YOU ARE NOT ENTITLED TO SEE LED ZEPPELIN! It does not come with your DNA, does not come with purchasing the tracks. You don’t get to do everything in this life. Whether you made bread as a hedge funder or your parents indulged your every whim. The O2 show was a one time event, even though no one believed it. Not Jimmy Page, not John Paul Jones, not even ME!

You had to be there. That was the expression when Led Zeppelin ruled. You had to awaken before dawn to line up to buy tickets. There was no DVD, what you felt at the moment was all you got. A high you might remember forever. Music wasn’t entertainment, it was life ITSELF! Not a single parent took his kid to a Led Zeppelin show. There was none of the father/son bonding of Stones shows today. Rock and roll isn’t family entertainment, it’s all about sex and drugs. If you didn’t partake, YOU WANTED TO!

Led Zeppelin’s music was created in this hot house. Jimmy Page was not the guy playing "Whole Lotta Love" at the New York Stock Exchange, rather he was holed up in the Ryatt House allegedly dripping wax on little girls. Not that that was the band’s only infraction. Can you imagine an act today toting around the mud shark story? Have you even LISTENED to "Mothers Live At Fillmore East"? There was a cult culture, which was not on AM, not on TMZ, that only fans could be aware of, AND THEY WERE!

If you were too busy being safe and you missed Led Zeppelin in their ten year run, you deserve the silence. If you’re a kid and you’re wetting your still-attached diaper, I’m telling you I never got to see Babe Ruth. And therefore his legacy looms even LARGER! Hell, Joe DiMaggio would show up at Yankee Stadium, but he didn’t take center field and show us how much he’d lost.

That’s what a Zeppelin tour would be like. It would taint our memories of the seventies. Those hot chicks with their tits hanging out… They wouldn’t be wearing tank tops. And they would be too heavy to sit atop their boyfriends’ shoulders. Boyfriends with bad backs, pot bellies and no hair. Sure, it’s not a crime getting old, but we don’t get to go back to high school and we don’t get to see Led Zeppelin!

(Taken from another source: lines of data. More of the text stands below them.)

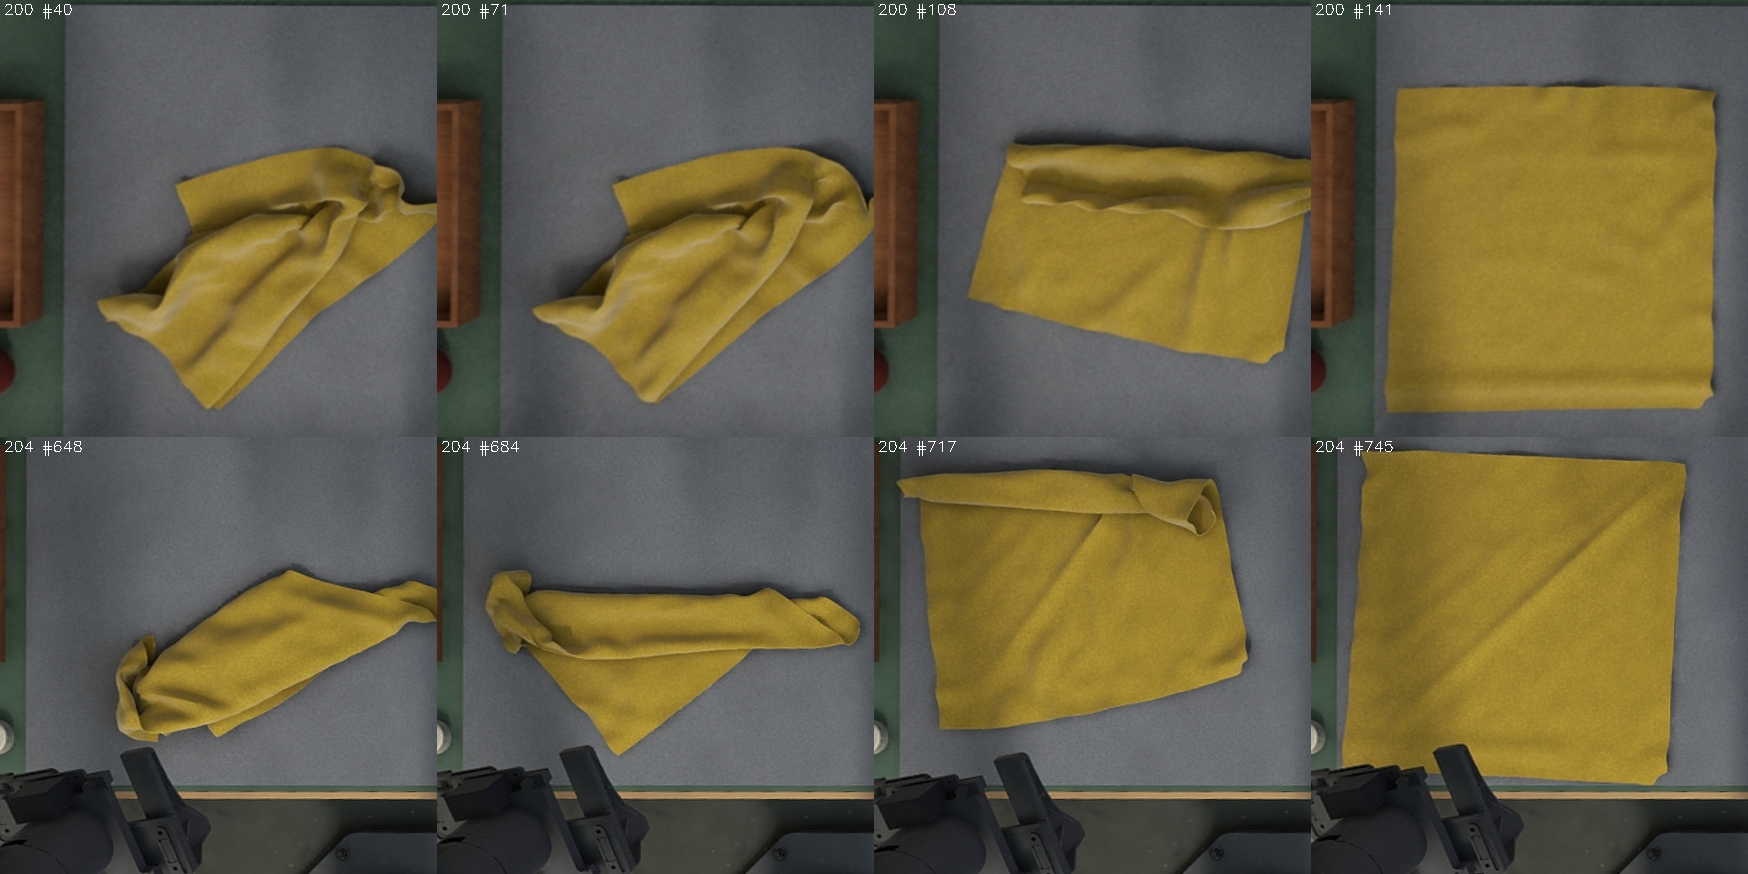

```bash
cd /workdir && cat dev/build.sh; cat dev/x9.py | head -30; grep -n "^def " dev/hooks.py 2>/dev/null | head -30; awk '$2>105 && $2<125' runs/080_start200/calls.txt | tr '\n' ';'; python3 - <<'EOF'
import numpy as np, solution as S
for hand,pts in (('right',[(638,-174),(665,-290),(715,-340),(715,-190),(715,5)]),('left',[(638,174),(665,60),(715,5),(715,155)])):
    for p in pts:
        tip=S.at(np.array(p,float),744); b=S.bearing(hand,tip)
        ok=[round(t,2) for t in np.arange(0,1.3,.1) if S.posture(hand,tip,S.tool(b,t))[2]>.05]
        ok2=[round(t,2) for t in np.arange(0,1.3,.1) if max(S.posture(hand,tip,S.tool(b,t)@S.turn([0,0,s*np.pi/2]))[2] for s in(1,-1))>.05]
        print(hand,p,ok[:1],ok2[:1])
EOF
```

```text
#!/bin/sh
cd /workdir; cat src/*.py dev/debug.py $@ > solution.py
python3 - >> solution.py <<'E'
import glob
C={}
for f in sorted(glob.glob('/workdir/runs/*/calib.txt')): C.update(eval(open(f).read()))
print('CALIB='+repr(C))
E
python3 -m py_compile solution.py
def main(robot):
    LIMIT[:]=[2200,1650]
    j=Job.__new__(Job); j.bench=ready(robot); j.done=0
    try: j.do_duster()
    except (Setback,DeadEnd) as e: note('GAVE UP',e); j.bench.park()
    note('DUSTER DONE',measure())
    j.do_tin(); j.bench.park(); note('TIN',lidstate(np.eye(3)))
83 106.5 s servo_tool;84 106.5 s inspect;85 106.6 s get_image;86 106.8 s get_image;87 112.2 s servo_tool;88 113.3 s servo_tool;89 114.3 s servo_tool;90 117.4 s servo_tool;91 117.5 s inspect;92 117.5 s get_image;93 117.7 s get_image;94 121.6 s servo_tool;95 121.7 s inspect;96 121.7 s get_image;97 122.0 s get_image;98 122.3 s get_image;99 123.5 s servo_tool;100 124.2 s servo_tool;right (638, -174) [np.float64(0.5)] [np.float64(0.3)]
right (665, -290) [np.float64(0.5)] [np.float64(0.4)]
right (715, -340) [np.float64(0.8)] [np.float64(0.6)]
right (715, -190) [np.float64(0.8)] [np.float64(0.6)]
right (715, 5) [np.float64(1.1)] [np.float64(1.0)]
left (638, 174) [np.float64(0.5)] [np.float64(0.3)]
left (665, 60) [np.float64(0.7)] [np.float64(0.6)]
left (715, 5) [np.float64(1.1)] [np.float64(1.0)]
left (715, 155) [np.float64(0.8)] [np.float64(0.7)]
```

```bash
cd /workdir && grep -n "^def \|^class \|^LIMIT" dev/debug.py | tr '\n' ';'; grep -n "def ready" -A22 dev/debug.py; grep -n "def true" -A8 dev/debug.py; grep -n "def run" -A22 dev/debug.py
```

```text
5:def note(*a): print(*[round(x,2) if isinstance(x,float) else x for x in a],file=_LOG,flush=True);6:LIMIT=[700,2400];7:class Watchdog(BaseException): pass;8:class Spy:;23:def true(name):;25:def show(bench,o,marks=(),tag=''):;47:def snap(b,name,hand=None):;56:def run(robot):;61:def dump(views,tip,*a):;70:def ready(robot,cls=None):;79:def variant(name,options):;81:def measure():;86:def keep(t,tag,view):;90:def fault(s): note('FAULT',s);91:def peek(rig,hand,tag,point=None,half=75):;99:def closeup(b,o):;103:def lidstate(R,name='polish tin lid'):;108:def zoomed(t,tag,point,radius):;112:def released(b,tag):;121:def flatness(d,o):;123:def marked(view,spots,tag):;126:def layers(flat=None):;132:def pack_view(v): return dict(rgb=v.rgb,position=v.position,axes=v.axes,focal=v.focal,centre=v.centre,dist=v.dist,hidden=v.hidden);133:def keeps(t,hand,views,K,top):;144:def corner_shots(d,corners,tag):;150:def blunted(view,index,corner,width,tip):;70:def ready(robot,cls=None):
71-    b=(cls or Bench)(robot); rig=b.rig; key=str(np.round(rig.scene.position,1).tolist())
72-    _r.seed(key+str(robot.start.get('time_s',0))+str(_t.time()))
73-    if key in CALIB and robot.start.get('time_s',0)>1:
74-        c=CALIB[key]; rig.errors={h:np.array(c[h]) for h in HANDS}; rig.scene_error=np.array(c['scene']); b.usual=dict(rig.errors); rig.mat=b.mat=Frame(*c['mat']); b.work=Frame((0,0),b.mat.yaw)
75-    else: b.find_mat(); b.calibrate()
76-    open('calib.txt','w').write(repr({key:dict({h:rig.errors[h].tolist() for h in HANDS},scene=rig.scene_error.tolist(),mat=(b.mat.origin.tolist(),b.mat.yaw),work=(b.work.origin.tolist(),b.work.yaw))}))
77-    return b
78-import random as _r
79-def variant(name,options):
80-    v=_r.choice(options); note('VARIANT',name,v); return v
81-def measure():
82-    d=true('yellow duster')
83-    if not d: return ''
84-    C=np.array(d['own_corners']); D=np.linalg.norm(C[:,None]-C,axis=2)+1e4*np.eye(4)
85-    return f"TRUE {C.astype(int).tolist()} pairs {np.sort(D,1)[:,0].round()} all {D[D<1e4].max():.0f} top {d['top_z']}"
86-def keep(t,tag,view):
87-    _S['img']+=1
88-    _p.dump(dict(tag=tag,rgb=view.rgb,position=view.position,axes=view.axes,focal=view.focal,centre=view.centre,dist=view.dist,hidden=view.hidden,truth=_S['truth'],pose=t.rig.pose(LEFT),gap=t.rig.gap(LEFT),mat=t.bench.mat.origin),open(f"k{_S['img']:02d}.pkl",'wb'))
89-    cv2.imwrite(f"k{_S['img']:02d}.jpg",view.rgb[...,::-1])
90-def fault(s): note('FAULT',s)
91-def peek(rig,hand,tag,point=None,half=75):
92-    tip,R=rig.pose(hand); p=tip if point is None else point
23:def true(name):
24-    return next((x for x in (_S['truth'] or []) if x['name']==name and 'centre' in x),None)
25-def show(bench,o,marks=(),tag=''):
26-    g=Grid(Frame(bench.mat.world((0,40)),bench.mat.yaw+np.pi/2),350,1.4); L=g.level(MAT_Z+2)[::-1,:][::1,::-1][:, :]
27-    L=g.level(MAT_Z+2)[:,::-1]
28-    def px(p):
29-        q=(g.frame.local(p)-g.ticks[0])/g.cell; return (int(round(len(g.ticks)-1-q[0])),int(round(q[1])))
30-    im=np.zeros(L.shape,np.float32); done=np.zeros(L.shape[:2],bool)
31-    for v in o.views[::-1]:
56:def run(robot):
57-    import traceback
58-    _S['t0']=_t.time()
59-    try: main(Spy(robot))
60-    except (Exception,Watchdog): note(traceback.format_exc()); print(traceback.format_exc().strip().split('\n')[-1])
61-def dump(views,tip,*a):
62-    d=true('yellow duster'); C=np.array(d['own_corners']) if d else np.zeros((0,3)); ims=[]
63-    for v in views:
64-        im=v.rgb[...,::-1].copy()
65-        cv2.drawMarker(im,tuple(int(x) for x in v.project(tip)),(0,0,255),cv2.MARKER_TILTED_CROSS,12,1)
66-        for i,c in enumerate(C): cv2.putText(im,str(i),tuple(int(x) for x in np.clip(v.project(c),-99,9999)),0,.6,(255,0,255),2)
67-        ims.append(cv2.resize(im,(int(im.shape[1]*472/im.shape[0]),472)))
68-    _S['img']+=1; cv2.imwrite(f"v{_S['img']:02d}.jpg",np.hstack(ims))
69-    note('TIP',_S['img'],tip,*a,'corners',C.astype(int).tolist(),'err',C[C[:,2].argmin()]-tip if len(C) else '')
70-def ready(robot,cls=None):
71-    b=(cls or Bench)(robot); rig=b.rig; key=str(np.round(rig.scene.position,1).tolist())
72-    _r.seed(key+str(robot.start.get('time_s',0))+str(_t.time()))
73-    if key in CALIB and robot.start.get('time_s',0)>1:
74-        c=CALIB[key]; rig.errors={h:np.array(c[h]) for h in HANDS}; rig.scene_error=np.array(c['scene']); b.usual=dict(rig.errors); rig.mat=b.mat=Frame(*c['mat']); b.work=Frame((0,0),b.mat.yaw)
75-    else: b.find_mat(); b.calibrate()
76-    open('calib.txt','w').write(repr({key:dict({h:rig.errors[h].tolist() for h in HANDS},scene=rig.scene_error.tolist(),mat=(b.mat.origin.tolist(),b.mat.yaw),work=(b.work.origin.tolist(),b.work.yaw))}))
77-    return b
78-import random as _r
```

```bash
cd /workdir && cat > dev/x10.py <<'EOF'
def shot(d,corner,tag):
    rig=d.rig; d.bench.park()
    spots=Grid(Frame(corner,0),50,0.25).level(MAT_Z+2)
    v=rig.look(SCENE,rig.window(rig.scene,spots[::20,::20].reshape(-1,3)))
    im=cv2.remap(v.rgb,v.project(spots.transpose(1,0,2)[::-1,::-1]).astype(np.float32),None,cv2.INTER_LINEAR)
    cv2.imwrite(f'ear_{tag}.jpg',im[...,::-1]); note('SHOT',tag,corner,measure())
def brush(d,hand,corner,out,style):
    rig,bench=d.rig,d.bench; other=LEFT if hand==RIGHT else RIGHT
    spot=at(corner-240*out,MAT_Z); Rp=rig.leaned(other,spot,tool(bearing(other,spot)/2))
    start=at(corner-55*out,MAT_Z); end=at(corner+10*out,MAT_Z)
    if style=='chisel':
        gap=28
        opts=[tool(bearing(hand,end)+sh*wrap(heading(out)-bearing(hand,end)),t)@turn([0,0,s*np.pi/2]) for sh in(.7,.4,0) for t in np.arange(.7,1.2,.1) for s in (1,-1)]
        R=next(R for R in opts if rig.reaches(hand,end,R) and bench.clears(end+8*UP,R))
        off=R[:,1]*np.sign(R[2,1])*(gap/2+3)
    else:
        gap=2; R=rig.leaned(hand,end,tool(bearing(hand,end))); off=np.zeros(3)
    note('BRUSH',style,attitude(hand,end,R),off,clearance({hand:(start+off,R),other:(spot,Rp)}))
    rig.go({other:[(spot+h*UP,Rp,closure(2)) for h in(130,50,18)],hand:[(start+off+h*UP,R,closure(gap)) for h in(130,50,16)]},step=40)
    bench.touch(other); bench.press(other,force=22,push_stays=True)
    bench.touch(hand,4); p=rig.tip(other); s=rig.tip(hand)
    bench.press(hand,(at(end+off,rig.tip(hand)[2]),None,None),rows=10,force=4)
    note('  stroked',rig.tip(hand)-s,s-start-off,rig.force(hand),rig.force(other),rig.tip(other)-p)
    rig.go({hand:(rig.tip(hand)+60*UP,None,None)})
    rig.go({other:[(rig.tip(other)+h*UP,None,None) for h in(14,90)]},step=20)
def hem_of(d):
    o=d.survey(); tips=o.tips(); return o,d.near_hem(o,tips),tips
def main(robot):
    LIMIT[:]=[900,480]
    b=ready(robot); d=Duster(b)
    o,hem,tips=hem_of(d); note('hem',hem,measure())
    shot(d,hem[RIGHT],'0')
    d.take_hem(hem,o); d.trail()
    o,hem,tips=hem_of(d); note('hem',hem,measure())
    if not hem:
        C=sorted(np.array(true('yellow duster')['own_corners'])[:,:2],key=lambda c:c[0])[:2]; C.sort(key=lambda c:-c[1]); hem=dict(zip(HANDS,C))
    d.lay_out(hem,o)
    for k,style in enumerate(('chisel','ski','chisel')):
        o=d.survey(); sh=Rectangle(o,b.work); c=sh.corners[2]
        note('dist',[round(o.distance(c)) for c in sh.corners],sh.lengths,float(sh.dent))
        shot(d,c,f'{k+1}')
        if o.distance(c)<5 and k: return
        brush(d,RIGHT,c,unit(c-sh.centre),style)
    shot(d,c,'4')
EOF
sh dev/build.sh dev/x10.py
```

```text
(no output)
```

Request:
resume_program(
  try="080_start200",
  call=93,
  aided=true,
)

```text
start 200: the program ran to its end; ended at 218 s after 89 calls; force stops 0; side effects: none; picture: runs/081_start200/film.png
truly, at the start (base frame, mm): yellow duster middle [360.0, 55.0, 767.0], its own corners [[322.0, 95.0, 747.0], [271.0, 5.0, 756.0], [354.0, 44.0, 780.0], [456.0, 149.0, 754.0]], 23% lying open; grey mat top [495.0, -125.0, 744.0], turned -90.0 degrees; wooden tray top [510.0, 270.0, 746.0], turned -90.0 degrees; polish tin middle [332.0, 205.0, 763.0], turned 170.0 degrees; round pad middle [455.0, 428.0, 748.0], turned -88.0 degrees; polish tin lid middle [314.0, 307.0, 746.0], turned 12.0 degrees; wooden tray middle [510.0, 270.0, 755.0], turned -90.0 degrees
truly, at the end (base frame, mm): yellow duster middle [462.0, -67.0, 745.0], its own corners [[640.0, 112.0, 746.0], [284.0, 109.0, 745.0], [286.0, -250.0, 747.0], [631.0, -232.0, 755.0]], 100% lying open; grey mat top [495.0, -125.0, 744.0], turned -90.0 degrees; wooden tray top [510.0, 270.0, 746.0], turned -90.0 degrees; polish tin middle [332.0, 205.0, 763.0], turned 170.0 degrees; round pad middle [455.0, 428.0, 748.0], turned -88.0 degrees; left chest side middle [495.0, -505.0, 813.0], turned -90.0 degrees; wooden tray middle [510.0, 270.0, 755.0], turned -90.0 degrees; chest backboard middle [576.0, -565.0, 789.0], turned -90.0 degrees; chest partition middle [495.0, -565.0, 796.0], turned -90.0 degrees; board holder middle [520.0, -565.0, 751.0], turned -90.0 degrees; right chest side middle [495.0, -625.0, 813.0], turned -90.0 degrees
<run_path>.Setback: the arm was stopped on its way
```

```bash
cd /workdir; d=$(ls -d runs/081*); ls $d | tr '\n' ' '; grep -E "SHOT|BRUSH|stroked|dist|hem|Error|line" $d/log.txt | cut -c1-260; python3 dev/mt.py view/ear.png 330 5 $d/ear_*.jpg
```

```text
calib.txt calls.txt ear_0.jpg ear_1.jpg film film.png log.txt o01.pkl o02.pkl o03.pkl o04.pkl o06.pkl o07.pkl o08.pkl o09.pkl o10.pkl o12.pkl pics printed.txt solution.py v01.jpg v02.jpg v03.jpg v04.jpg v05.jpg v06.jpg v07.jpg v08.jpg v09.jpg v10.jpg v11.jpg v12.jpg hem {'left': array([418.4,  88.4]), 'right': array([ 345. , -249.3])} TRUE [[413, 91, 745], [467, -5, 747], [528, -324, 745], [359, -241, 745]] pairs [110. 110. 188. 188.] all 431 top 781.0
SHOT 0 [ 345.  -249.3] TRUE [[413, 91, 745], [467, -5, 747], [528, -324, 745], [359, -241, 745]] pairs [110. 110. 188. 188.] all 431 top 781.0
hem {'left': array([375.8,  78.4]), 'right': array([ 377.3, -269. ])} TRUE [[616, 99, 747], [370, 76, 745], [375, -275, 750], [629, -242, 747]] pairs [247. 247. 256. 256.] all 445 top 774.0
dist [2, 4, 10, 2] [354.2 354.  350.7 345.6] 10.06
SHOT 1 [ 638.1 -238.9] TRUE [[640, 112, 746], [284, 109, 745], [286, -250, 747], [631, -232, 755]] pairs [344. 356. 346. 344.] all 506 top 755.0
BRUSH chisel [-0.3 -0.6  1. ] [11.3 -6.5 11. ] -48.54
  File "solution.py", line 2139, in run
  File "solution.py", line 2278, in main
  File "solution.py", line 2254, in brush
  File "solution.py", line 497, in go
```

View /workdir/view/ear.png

They had to change the key. Robert’s voice is different. This is no problem if he’s singing new material with Alison Krauss, but you’re going to expect "Stairway To Heaven" to be as good as the original, TRANSCENDENT! And do you want him to sing shirtless again too? Mick Jagger prancing around in those tiny outfits after working out ad infinitum is a joke. It makes you turn your head. I won’t go to a Stones show. To think that I once thought they were…the greatest rock and roll band in the world. Even though they were uneven as hell. Now they’re a P.T. Barnum act. Yup, you’re a sucker if you go.

Robert Plant has not had plastic surgery. He grew up, can’t you?

Part of being a rock and roll fan is believing. But we haven’t been able to believe in the acts in eons. They all make deals with corporations, they won’t take a political position. Their handlers say not to hurt their earning power, not to alienate potential ticket-buyers. These aren’t rock and rollers, these are BUSINESSMEN! I can’t believe in THEM!

As for Jimmy Page? I guess it’s incumbent on him to find new players and make NEW MUSIC! Instead of traipsing around the world living on fumes, giving the people what they want. And they don’t want new Zeppelin music, not of the quality of "Walking Into Clarksdale". Why tarnish the legacy? Wasn’t "Coda" bad enough?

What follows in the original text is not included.